Among the notable survey findings: 63% of Black and 67% of Latinx patients, survivors, and caregivers said they had a negative experience with their oncology care team—such as having assumptions made about them or their financial situation or trouble getting questions answered—in contrast to 43% of White respondents reporting such experiences. As for oncologists, two-thirds of those surveyed believed that non-White patients experienced worse outcomes from cancer care but only one-third believed those patient populations were receiving worse care or poorer communication during care.

Changes in Practice and Policy

To address the inequalities in access to cancer care, the three organizations convened the Elevating Cancer Equity Working Group, whose recommendations include a new Equity Report Card to help providers, payers, and accreditation entities advance the delivery of equitable care. The report card includes 17 measurable practice changes, such as having health systems provide and require annual implicit bias training for all employees, offer culturally and linguistically representative patient navigators or community health workers through internal hiring or contracting with community-based organizations, and offer flexible hours for screening and treatment appointments. 

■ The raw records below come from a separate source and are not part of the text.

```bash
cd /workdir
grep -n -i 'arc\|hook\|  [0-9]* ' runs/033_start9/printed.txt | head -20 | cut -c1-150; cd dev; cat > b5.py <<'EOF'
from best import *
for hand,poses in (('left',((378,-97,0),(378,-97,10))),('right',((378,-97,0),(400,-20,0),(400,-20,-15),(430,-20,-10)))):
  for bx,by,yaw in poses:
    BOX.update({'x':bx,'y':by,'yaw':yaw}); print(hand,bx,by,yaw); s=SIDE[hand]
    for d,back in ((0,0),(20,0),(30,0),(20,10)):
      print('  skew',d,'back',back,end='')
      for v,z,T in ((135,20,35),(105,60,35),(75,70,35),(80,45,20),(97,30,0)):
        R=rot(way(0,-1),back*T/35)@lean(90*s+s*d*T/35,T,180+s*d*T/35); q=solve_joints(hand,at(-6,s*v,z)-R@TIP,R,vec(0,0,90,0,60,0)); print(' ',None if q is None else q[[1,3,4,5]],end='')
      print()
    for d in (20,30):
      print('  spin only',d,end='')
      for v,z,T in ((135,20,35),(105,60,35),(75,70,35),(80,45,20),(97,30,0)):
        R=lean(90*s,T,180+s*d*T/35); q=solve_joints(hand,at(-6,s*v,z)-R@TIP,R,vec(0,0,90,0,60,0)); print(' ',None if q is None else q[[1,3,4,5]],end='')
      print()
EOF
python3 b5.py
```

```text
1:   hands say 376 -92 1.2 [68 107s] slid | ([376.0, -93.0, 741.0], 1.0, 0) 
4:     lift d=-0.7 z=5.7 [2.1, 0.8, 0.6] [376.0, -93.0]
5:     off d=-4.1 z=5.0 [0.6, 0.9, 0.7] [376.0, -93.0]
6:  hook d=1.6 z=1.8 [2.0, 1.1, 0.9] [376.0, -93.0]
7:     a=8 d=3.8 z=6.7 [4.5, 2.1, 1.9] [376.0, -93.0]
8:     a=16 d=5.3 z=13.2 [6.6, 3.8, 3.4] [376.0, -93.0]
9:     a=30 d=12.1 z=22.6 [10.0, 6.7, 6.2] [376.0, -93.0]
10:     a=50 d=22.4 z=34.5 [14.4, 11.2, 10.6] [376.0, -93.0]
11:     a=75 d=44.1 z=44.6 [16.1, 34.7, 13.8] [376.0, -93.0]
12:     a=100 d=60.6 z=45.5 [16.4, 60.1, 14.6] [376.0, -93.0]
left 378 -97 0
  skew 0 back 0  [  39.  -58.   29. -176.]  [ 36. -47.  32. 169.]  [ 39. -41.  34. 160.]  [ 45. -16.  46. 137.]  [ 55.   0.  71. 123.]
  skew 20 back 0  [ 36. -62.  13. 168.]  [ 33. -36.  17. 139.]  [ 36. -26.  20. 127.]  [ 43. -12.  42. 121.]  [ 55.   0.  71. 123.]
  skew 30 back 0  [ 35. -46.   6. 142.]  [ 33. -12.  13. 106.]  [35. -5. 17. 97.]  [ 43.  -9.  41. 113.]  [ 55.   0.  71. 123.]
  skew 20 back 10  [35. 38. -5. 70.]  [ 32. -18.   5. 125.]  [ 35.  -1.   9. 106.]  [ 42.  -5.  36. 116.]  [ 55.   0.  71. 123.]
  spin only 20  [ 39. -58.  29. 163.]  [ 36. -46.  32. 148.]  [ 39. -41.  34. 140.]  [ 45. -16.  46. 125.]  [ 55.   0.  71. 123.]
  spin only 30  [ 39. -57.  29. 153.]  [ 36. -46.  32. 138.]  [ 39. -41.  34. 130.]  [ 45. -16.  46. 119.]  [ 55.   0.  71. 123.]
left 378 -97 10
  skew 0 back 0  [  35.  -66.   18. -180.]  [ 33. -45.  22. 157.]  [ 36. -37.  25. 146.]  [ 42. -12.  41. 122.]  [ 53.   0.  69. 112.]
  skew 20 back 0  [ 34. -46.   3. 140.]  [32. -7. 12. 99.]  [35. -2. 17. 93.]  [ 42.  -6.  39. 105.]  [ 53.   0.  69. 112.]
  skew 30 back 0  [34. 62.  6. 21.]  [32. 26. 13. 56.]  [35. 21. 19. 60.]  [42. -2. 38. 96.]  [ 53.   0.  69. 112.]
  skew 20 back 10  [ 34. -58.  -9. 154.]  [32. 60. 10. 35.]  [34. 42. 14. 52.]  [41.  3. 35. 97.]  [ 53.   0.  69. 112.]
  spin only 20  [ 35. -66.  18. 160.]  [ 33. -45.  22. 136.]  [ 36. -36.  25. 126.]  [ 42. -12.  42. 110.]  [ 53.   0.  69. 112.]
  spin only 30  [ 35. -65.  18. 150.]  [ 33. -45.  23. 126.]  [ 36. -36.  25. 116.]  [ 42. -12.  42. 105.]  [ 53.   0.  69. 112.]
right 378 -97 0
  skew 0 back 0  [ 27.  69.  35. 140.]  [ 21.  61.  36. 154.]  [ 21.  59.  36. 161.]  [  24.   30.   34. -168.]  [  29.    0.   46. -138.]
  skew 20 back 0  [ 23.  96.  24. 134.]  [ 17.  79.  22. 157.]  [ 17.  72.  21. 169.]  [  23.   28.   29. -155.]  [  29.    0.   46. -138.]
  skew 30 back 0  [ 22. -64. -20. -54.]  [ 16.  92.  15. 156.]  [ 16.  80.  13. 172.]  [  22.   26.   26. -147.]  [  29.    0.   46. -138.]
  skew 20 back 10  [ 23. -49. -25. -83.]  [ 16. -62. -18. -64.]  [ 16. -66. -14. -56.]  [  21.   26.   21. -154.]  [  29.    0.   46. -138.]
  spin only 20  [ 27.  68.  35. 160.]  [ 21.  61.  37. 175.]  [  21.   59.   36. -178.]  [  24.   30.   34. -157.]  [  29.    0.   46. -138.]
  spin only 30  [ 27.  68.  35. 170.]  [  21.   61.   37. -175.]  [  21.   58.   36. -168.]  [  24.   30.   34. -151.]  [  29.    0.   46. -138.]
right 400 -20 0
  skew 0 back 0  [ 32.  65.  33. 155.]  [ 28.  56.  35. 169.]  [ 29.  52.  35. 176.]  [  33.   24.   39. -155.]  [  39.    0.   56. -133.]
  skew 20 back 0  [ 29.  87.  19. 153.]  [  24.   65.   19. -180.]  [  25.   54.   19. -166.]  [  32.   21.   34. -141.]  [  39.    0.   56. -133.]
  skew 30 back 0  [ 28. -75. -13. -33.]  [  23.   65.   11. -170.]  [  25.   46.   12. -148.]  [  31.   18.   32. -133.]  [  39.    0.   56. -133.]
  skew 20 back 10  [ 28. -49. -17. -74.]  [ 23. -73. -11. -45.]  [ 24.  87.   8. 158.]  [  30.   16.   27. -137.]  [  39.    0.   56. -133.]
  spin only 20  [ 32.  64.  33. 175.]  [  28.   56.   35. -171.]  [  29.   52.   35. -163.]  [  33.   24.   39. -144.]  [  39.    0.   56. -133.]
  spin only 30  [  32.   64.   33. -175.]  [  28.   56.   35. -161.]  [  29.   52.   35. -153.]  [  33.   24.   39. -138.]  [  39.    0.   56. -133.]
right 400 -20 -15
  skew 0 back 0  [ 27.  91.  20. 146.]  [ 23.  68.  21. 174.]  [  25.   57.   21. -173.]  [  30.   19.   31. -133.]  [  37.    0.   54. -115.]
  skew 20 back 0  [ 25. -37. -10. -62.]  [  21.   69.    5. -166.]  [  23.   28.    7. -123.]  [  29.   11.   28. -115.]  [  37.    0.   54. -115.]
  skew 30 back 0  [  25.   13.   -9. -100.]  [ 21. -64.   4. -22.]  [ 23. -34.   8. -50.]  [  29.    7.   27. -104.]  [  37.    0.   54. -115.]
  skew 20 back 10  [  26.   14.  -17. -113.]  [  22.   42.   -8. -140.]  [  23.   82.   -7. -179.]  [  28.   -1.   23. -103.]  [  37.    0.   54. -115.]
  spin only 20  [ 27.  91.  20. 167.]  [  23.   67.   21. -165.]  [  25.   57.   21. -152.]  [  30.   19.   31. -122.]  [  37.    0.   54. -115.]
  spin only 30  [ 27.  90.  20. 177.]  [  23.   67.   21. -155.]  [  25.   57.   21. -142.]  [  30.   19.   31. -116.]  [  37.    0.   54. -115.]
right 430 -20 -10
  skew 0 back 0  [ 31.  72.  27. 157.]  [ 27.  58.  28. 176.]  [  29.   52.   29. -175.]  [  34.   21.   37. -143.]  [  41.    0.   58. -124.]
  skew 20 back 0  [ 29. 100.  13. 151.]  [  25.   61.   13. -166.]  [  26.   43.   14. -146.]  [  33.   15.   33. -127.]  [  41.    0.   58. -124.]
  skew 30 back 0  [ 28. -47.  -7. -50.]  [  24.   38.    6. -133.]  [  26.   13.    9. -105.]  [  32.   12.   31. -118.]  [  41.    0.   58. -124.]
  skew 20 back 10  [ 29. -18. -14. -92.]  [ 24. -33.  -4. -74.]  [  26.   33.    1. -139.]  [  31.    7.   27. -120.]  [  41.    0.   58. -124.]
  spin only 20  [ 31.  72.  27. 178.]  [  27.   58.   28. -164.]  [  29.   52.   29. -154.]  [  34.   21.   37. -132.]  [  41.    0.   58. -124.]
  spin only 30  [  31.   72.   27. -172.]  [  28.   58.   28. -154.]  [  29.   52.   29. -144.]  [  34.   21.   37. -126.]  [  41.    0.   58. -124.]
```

The organizations also created a series of policy change recommendations targeted toward the U.S. Congress, Centers for Medicare and Medicaid Services and commercial payers, federal agencies, and state and local policymakers. Policy examples include measures to remove barriers to clinical trial participation and requiring the U.S. Food and Drug Administration to consider clinical trial diversity as part of a drug approval process, funding public awareness campaigns around cancer prevention that are linguistically and culturally reflective of diverse audiences, and ensuring access to and reimbursement for patient navigators to assist patients with all types of insurance.